There is a litmus test that has saved me more than once. Phrase it as a sentence the leader can say out loud. “If this is the Spirit, it will survive a 24-hour delay. If it cannot survive 24 hours, it is not the Spirit.” Say that sentence in the room. Say it on the phone. Say it to yourself. Watch what happens to the urgency. If the urgency intensifies, demands an answer, raises the stakes, frames the delay as betrayal or weakness, you have your diagnosis. The Spirit does not work by escalation. The flesh does. The room you are in does. The other party to the deal does. None of them are the Spirit, and the leader who cannot tell the difference will keep finding themselves at Gilgal, finishing sacrifices that were never theirs to offer.
The recovery is a Standing Order. Pre-decide it now, while you are clear, so the rule is in the wall before the surge arrives. “I will not call urgency the Holy Spirit until I have slept on it and tested it against Scripture and Counsel.” Write it down. Put it in the same place you keep the other Standing Orders.
Picture how this works on a Tuesday afternoon.
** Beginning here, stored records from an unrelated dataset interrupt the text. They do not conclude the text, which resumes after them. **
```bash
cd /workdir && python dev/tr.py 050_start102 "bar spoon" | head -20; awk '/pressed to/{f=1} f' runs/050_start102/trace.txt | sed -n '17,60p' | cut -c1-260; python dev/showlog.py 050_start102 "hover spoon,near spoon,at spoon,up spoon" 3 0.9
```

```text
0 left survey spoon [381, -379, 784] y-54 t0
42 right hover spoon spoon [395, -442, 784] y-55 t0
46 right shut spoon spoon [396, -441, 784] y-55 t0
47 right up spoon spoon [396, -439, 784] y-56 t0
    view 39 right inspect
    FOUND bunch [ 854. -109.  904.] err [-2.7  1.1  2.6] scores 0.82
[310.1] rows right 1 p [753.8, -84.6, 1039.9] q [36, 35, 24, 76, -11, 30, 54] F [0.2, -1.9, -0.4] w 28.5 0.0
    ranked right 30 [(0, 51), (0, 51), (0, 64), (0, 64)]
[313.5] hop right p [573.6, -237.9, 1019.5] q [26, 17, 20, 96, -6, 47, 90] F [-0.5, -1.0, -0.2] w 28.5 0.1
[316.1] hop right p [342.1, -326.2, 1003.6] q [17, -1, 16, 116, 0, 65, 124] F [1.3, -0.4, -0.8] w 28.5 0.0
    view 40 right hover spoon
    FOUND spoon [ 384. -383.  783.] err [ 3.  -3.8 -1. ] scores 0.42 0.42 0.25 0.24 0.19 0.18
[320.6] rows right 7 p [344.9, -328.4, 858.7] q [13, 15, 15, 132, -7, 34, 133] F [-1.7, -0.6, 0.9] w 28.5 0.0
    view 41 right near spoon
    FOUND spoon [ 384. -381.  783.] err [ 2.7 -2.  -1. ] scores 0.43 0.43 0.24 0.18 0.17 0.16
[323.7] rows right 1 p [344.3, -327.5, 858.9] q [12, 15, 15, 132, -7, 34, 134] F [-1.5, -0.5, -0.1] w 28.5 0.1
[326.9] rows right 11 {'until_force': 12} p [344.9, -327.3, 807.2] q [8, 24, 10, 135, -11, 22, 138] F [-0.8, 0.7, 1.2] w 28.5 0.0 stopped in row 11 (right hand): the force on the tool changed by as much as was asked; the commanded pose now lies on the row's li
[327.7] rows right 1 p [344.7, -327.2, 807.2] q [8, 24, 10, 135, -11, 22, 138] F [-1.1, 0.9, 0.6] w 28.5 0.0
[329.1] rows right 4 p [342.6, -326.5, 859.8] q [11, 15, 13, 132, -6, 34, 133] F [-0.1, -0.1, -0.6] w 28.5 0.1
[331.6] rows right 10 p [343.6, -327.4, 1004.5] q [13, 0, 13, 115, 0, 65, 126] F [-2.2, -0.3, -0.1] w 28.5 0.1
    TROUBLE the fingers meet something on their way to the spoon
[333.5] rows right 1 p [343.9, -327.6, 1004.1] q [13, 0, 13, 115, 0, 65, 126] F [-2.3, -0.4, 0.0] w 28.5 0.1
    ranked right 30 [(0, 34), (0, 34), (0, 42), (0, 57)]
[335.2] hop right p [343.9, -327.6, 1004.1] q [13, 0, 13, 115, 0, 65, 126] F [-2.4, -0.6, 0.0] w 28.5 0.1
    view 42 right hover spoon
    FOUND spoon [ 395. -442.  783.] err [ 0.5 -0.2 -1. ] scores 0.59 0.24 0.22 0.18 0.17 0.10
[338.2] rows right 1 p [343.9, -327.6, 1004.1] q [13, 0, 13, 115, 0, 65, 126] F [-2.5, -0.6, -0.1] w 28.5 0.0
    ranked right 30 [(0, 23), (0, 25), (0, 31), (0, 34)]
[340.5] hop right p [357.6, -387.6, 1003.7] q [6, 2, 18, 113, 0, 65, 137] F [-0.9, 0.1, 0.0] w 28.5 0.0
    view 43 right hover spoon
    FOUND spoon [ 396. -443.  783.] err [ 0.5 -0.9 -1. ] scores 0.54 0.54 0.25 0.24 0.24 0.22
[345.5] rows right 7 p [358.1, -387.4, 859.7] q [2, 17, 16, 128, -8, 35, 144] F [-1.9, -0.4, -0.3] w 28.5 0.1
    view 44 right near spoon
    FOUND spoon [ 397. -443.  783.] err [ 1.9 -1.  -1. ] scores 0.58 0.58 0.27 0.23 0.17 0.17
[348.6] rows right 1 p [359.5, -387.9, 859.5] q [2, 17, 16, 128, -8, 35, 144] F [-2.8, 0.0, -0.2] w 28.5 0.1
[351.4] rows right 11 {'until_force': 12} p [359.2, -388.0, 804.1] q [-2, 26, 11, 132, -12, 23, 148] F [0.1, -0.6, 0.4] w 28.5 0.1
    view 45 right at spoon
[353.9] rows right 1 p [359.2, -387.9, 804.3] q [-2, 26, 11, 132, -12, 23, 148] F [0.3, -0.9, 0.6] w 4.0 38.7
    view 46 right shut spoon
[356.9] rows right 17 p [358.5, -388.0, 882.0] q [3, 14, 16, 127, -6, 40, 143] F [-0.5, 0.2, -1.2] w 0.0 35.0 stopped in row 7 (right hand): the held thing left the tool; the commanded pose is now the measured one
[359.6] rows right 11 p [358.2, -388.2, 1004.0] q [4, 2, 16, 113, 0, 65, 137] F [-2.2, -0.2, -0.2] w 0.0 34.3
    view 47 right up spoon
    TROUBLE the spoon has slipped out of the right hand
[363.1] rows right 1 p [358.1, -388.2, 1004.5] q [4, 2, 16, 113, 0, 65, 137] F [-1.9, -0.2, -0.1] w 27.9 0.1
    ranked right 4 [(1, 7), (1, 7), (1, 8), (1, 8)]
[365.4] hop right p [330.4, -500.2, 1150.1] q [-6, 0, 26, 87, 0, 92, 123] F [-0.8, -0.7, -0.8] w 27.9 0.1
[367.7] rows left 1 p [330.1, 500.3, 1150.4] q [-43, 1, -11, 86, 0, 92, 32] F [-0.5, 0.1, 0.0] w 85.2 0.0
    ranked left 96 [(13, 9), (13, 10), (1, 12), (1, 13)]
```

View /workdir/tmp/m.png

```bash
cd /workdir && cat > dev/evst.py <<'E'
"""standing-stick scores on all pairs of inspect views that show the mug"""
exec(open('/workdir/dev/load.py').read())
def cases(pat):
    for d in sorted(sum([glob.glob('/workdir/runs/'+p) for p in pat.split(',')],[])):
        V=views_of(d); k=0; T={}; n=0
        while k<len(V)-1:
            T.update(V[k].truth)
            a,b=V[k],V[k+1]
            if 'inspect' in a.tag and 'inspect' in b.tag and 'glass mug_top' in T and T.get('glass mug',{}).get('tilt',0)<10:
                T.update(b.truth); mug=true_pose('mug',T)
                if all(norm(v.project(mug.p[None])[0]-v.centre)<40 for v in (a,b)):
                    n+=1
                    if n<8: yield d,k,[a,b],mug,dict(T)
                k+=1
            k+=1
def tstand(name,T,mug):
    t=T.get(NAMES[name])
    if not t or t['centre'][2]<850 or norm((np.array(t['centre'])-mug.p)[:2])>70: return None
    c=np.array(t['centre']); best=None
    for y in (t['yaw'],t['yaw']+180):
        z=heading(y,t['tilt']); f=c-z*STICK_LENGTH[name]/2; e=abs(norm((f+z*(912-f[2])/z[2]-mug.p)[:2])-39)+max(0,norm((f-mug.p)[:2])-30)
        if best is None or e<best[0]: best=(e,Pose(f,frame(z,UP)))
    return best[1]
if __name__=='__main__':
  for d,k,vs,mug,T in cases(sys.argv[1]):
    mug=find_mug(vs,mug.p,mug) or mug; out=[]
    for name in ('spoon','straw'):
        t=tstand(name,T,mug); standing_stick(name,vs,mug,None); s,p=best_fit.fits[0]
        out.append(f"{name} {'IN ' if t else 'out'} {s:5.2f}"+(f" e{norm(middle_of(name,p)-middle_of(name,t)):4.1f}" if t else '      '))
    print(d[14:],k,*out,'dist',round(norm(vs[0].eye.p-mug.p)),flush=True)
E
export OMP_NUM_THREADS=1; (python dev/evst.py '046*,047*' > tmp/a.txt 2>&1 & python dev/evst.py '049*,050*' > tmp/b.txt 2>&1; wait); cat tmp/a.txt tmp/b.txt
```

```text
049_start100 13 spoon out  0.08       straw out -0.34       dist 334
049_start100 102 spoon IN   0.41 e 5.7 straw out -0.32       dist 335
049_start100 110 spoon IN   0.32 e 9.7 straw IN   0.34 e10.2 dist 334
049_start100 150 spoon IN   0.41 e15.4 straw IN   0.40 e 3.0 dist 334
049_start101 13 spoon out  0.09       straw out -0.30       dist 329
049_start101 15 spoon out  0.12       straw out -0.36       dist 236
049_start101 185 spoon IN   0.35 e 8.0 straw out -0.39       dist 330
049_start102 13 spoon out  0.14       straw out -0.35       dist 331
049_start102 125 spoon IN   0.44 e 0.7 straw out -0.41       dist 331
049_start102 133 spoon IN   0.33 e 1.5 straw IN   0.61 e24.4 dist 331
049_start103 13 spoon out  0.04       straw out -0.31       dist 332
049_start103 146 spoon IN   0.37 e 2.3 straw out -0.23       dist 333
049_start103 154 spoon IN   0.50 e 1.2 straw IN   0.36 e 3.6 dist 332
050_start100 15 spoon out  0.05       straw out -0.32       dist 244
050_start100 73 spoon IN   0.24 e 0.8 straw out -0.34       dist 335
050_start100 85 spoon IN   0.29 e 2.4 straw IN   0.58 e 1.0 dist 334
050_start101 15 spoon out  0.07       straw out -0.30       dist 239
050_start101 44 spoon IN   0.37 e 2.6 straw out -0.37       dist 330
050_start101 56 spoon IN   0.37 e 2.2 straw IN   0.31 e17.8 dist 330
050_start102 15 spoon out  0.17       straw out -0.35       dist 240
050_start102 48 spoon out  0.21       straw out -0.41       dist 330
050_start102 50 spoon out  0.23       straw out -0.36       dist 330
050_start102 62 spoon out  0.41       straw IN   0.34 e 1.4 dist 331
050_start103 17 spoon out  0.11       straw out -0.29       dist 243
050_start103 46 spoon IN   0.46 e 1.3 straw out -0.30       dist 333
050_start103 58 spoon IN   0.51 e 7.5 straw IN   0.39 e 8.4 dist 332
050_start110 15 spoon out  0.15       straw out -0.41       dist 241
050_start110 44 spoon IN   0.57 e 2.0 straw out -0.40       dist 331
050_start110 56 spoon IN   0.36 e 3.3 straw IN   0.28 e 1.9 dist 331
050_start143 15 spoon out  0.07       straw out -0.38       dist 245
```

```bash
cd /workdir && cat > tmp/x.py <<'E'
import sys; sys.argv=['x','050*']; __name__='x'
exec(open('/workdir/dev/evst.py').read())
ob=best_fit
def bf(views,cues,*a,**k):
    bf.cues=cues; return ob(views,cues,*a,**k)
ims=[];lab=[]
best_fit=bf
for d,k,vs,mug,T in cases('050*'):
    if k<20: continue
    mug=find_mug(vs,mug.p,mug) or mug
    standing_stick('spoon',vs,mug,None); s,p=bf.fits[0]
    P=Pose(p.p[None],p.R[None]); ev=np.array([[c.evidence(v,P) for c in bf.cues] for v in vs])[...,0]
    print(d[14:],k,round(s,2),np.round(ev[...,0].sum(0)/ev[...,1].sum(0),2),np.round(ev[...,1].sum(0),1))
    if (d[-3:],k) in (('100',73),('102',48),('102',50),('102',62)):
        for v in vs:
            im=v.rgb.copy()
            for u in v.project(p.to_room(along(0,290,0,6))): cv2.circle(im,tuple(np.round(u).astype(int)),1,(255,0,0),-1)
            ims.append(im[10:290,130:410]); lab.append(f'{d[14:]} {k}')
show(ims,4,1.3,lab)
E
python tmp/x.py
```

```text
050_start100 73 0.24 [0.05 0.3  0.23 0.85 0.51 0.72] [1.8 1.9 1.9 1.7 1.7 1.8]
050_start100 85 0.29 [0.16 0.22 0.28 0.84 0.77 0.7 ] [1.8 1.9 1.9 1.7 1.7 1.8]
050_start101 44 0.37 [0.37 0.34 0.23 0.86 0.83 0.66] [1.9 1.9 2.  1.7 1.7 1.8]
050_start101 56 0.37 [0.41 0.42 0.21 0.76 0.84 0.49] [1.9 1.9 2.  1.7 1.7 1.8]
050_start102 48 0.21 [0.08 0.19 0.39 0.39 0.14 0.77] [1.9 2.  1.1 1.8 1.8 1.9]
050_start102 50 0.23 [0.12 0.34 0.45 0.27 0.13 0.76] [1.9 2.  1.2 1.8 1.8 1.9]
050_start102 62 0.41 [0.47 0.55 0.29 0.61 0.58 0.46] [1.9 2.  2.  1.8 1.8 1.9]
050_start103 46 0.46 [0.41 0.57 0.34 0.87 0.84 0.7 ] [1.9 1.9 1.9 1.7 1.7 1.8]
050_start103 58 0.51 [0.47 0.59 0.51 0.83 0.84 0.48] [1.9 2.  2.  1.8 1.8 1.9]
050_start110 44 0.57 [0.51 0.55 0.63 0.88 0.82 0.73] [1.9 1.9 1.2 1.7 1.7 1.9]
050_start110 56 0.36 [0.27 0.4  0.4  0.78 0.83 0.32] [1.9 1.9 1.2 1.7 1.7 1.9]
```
The phone rings. A vendor calls with a now-or-never deal. The price is good. The window is twenty-four hours. The other party is pressing for a yes. The leader feels the familiar surge: act fast, this is providential, do not lose this. The Standing Order does not argue with the surge. It simply runs. The leader hears himself say, “I will give you my answer tomorrow morning at nine.” That is the entire move. The vendor protests. The pressure climbs. The Order holds. By that night the leader has prayed about it, talked it through with two people who have nothing to gain from the outcome, and noticed three details in the contract he had not stopped to read. By morning the answer is clear, and it is not the answer the surge was demanding. That is what the Order produces. Not certainty. Not a quicker yes. A leader who has not been ridden by his own chemistry.
The next time you hear yourself begin to say “I felt led to move fast,” stop the sentence. Read the Order. Sit with the silence the Order requires. Notice how the body protests. The protest is the data. The protest is what you were trying not to feel by moving fast in the first place.
Tomorrow we name the third ARREST anti-pattern, the Sunk-Cost Decision, the move that confuses momentum with direction. The Send Reflex is the body executing without the mind. The Urgency Counterfeit is the leader naming the body’s pressure as God’s voice. Tomorrow’s pattern wears yet another disguise. Three siblings. Each one speaks the language of speed. Each one disguises a deficit underneath.
The wind is not the Lord. The earthquake is not the Lord. The fire is not the Lord. The whisper is the Lord, and the leader who cannot slow down enough to hear it will keep mistaking their own engine for the voice of God. Saul lost a dynasty over one urgent fire. Most of us lose smaller things in smaller fires every week. The fortress has a gate, and the gate does not open faster for holier-sounding pressure. Slow it down.
Leadership Challenge: Name the most recent decision you made fast and called “Spirit-led.” If you applied the 24-hour test to that decision today, would it survive, or would the urgency you felt then look more like pressure than calling? Write down what the urgency was actually made of.